Sunday, November 15, 2009


So as Christmas is approaching, I felt that a little spiel on love would be appropriate. hahaha. When you like someone, you have one of those warm fuzzy feelings. Crazy wonderful feelings that makes you smile in the middle of the most boring class or burst out laughing at the most inappropriate times as you think back on something that happened four days ago. You think about someone far too much and hope that they don't notice, or secretly, that they do, and return those thoughts.
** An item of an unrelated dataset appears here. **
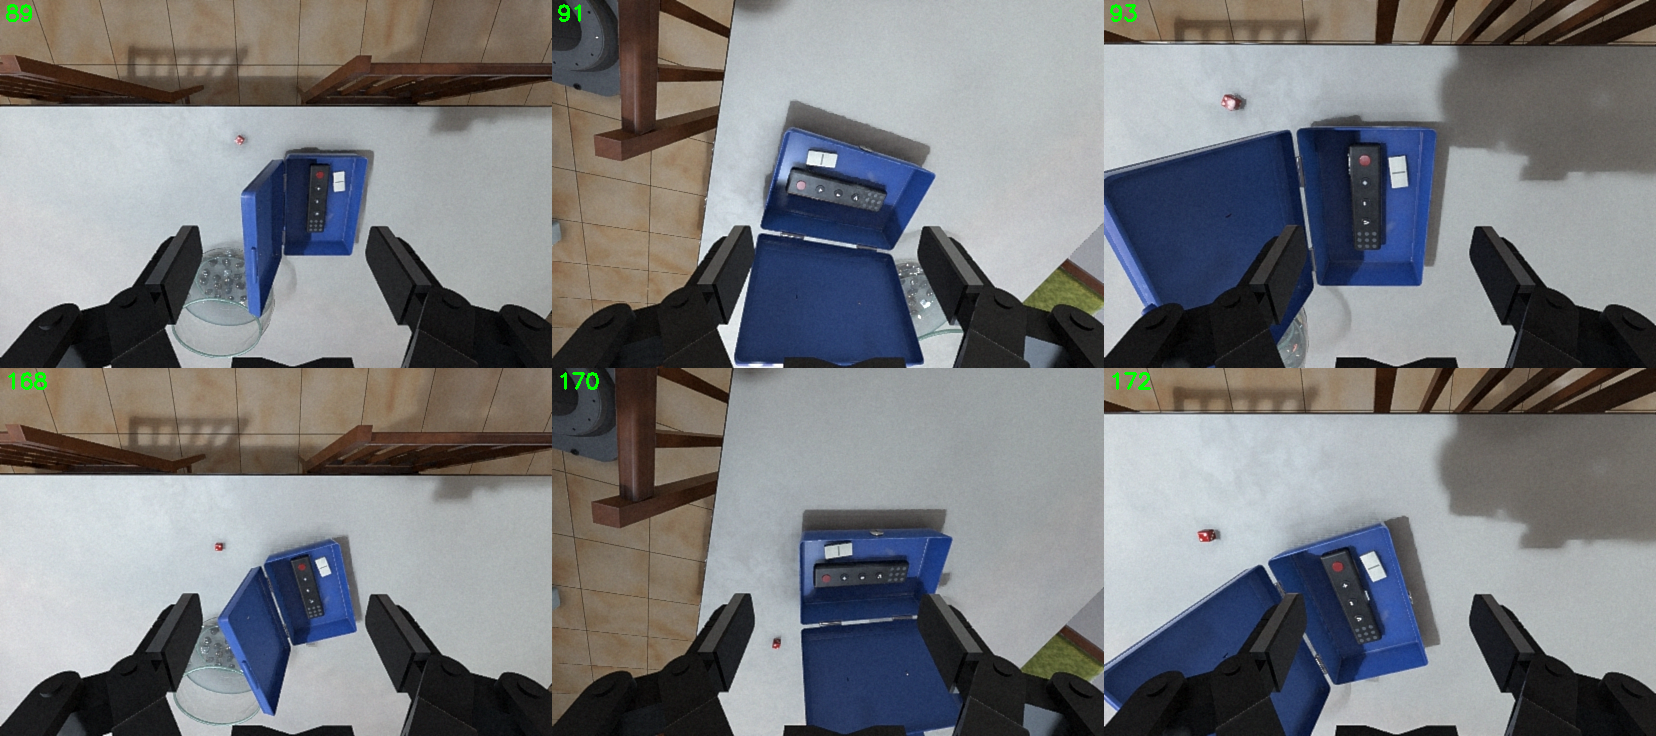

It's absolutely wonderful, and yet entirely depressing too when you don't actually have anyone in love with you. hahaha. (please don't feel bad for me or try and comfort me, I promise I am okay with my singleness-I'm waiting on God and trusting in his timing).

But the above talks very specifically about a specific type of "love," which I would argue is more like than love. That love is the one shared between a couple who is attracted to one another, and yet we so often miss out on an even more inspiring type of love, one shared between friends, family, and our "neighbour."

There are so many people that we are quick to judge and cast the blame on. They are just too "weird" or "awkward" or "lame." Hm. I'd like to know whether you ever actually got to know that weird, awkward, or lame person, or if you're just saying that to get yourself out of a sticky situation of actually getting to know someone that other people might not like so much. Maybe, in their own original way, they are only trying to be understood.

If we took the time to understand them, we'd realize how amazing that person is. Their story, their life that made them who they are today, the person's heart. I guess the question that remains is whether we can do it.

Is it possible to love someone with that kind of passion? Maybe. People might try to love people because they think it's the right thing to do. Which generally sucks. Your making them into a charity case. But if people loved people because they genuinely wanted to love them, to get to know their story, to understand the person they are today, THEN we'd get somewhere. What would that look like?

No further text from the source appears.